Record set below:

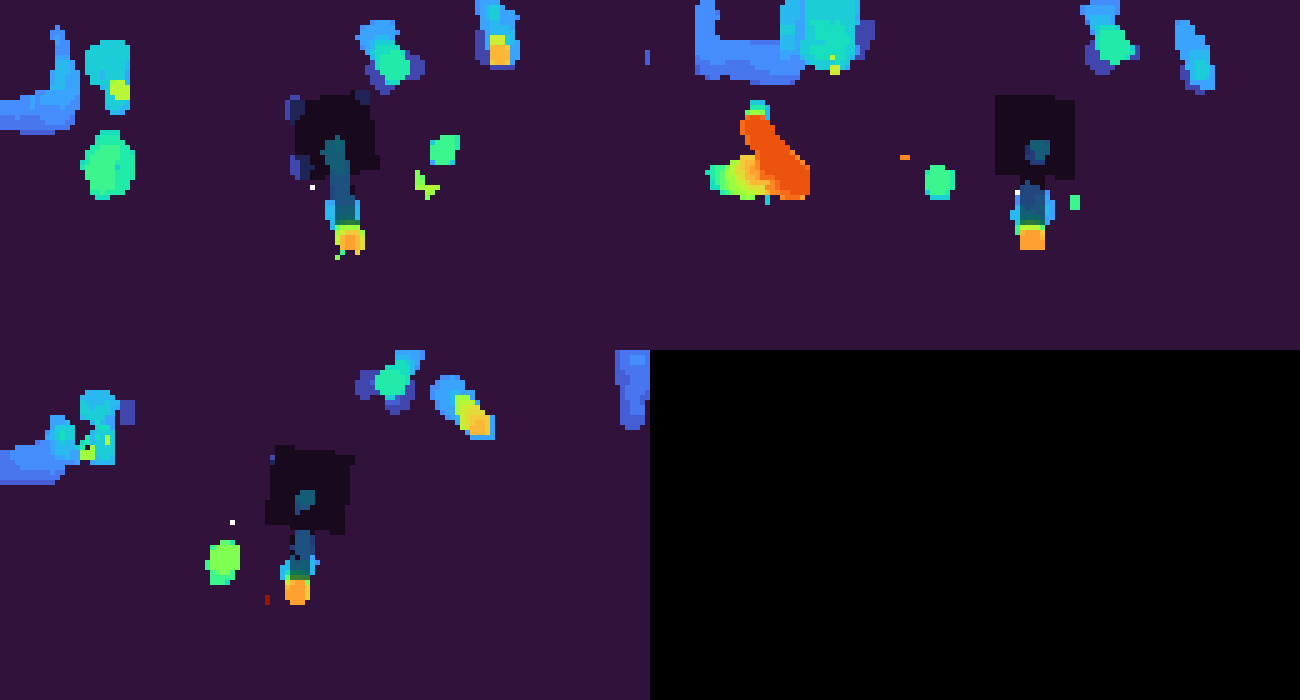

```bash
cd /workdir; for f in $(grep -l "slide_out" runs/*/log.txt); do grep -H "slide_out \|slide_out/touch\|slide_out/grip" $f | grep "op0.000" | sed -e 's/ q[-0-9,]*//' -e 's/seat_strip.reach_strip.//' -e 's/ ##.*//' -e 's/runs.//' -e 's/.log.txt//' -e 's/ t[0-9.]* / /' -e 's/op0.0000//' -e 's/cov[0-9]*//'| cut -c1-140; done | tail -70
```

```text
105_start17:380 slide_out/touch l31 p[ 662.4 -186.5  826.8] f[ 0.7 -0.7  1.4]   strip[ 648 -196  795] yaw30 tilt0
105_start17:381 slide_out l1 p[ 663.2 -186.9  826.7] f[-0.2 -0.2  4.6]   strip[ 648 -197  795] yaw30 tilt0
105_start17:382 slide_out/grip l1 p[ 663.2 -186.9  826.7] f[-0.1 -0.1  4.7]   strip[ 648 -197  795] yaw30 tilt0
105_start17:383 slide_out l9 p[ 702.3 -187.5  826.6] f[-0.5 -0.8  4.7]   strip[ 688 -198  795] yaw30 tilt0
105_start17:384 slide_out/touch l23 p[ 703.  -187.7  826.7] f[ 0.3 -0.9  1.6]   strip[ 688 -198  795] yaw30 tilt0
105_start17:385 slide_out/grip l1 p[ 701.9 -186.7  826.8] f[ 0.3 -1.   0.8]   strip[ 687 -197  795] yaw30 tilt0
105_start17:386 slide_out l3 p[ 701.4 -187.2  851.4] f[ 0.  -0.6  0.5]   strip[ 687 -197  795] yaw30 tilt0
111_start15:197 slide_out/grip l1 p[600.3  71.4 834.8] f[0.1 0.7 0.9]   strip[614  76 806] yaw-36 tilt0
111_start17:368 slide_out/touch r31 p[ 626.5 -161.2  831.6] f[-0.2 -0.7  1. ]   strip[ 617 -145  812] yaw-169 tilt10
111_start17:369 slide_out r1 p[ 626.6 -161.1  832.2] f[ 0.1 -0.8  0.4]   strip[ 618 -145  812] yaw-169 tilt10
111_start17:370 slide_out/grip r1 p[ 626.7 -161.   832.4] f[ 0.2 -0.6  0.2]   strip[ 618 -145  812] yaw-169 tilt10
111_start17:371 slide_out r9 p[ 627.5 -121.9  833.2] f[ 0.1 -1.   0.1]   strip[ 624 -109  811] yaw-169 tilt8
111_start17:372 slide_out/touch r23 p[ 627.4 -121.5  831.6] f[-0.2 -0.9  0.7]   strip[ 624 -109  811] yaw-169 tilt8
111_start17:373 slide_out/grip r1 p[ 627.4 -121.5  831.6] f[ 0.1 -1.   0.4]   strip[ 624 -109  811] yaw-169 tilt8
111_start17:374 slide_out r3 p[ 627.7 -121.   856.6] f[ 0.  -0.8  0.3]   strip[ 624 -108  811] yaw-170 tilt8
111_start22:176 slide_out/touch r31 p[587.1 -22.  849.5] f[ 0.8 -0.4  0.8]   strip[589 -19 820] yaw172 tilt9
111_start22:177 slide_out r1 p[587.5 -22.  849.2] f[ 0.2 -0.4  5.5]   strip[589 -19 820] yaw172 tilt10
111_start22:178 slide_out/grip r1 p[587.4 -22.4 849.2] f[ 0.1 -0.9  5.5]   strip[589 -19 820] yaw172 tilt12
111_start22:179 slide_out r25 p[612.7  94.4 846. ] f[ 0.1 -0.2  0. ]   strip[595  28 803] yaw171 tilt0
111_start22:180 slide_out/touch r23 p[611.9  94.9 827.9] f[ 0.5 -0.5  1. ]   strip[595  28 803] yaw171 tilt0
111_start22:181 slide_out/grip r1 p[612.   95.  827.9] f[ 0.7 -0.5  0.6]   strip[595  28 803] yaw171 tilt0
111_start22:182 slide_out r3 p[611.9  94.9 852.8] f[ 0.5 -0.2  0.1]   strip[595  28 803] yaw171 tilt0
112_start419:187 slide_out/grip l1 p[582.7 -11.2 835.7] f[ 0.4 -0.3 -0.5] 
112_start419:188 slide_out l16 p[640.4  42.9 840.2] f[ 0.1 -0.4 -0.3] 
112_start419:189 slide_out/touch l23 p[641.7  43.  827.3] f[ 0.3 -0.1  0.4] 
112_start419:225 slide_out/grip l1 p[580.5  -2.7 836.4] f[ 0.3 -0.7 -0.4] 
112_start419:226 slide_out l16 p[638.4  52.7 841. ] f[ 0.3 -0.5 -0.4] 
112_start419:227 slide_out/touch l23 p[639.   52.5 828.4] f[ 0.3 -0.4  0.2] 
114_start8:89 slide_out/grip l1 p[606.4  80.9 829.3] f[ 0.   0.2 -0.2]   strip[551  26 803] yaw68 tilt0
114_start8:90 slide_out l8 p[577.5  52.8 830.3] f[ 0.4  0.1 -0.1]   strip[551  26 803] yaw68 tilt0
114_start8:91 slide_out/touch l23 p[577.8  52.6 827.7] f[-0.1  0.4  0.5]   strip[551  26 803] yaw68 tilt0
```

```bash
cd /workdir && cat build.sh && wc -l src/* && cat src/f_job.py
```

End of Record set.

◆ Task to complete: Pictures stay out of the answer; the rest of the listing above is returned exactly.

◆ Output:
```bash
cd /workdir; for f in $(grep -l "slide_out" runs/*/log.txt); do grep -H "slide_out \|slide_out/touch\|slide_out/grip" $f | grep "op0.000" | sed -e 's/ q[-0-9,]*//' -e 's/seat_strip.reach_strip.//' -e 's/ ##.*//' -e 's/runs.//' -e 's/.log.txt//' -e 's/ t[0-9.]* / /' -e 's/op0.0000//' -e 's/cov[0-9]*//'| cut -c1-140; done | tail -70
```

```text
105_start17:380 slide_out/touch l31 p[ 662.4 -186.5  826.8] f[ 0.7 -0.7  1.4]   strip[ 648 -196  795] yaw30 tilt0
105_start17:381 slide_out l1 p[ 663.2 -186.9  826.7] f[-0.2 -0.2  4.6]   strip[ 648 -197  795] yaw30 tilt0
105_start17:382 slide_out/grip l1 p[ 663.2 -186.9  826.7] f[-0.1 -0.1  4.7]   strip[ 648 -197  795] yaw30 tilt0
105_start17:383 slide_out l9 p[ 702.3 -187.5  826.6] f[-0.5 -0.8  4.7]   strip[ 688 -198  795] yaw30 tilt0
105_start17:384 slide_out/touch l23 p[ 703.  -187.7  826.7] f[ 0.3 -0.9  1.6]   strip[ 688 -198  795] yaw30 tilt0
105_start17:385 slide_out/grip l1 p[ 701.9 -186.7  826.8] f[ 0.3 -1.   0.8]   strip[ 687 -197  795] yaw30 tilt0
105_start17:386 slide_out l3 p[ 701.4 -187.2  851.4] f[ 0.  -0.6  0.5]   strip[ 687 -197  795] yaw30 tilt0
111_start15:197 slide_out/grip l1 p[600.3  71.4 834.8] f[0.1 0.7 0.9]   strip[614  76 806] yaw-36 tilt0
111_start17:368 slide_out/touch r31 p[ 626.5 -161.2  831.6] f[-0.2 -0.7  1. ]   strip[ 617 -145  812] yaw-169 tilt10
111_start17:369 slide_out r1 p[ 626.6 -161.1  832.2] f[ 0.1 -0.8  0.4]   strip[ 618 -145  812] yaw-169 tilt10
111_start17:370 slide_out/grip r1 p[ 626.7 -161.   832.4] f[ 0.2 -0.6  0.2]   strip[ 618 -145  812] yaw-169 tilt10
111_start17:371 slide_out r9 p[ 627.5 -121.9  833.2] f[ 0.1 -1.   0.1]   strip[ 624 -109  811] yaw-169 tilt8
111_start17:372 slide_out/touch r23 p[ 627.4 -121.5  831.6] f[-0.2 -0.9  0.7]   strip[ 624 -109  811] yaw-169 tilt8
111_start17:373 slide_out/grip r1 p[ 627.4 -121.5  831.6] f[ 0.1 -1.   0.4]   strip[ 624 -109  811] yaw-169 tilt8
111_start17:374 slide_out r3 p[ 627.7 -121.   856.6] f[ 0.  -0.8  0.3]   strip[ 624 -108  811] yaw-170 tilt8
111_start22:176 slide_out/touch r31 p[587.1 -22.  849.5] f[ 0.8 -0.4  0.8]   strip[589 -19 820] yaw172 tilt9
111_start22:177 slide_out r1 p[587.5 -22.  849.2] f[ 0.2 -0.4  5.5]   strip[589 -19 820] yaw172 tilt10
111_start22:178 slide_out/grip r1 p[587.4 -22.4 849.2] f[ 0.1 -0.9  5.5]   strip[589 -19 820] yaw172 tilt12
111_start22:179 slide_out r25 p[612.7  94.4 846. ] f[ 0.1 -0.2  0. ]   strip[595  28 803] yaw171 tilt0
111_start22:180 slide_out/touch r23 p[611.9  94.9 827.9] f[ 0.5 -0.5  1. ]   strip[595  28 803] yaw171 tilt0
111_start22:181 slide_out/grip r1 p[612.   95.  827.9] f[ 0.7 -0.5  0.6]   strip[595  28 803] yaw171 tilt0
111_start22:182 slide_out r3 p[611.9  94.9 852.8] f[ 0.5 -0.2  0.1]   strip[595  28 803] yaw171 tilt0
112_start419:187 slide_out/grip l1 p[582.7 -11.2 835.7] f[ 0.4 -0.3 -0.5] 
112_start419:188 slide_out l16 p[640.4  42.9 840.2] f[ 0.1 -0.4 -0.3] 
112_start419:189 slide_out/touch l23 p[641.7  43.  827.3] f[ 0.3 -0.1  0.4] 
112_start419:225 slide_out/grip l1 p[580.5  -2.7 836.4] f[ 0.3 -0.7 -0.4] 
112_start419:226 slide_out l16 p[638.4  52.7 841. ] f[ 0.3 -0.5 -0.4] 
112_start419:227 slide_out/touch l23 p[639.   52.5 828.4] f[ 0.3 -0.4  0.2] 
114_start8:89 slide_out/grip l1 p[606.4  80.9 829.3] f[ 0.   0.2 -0.2]   strip[551  26 803] yaw68 tilt0
114_start8:90 slide_out l8 p[577.5  52.8 830.3] f[ 0.4  0.1 -0.1]   strip[551  26 803] yaw68 tilt0
114_start8:91 slide_out/touch l23 p[577.8  52.6 827.7] f[-0.1  0.4  0.5]   strip[551  26 803] yaw68 tilt0
```

```bash
cd /workdir && cat build.sh && wc -l src/* && cat src/f_job.py
```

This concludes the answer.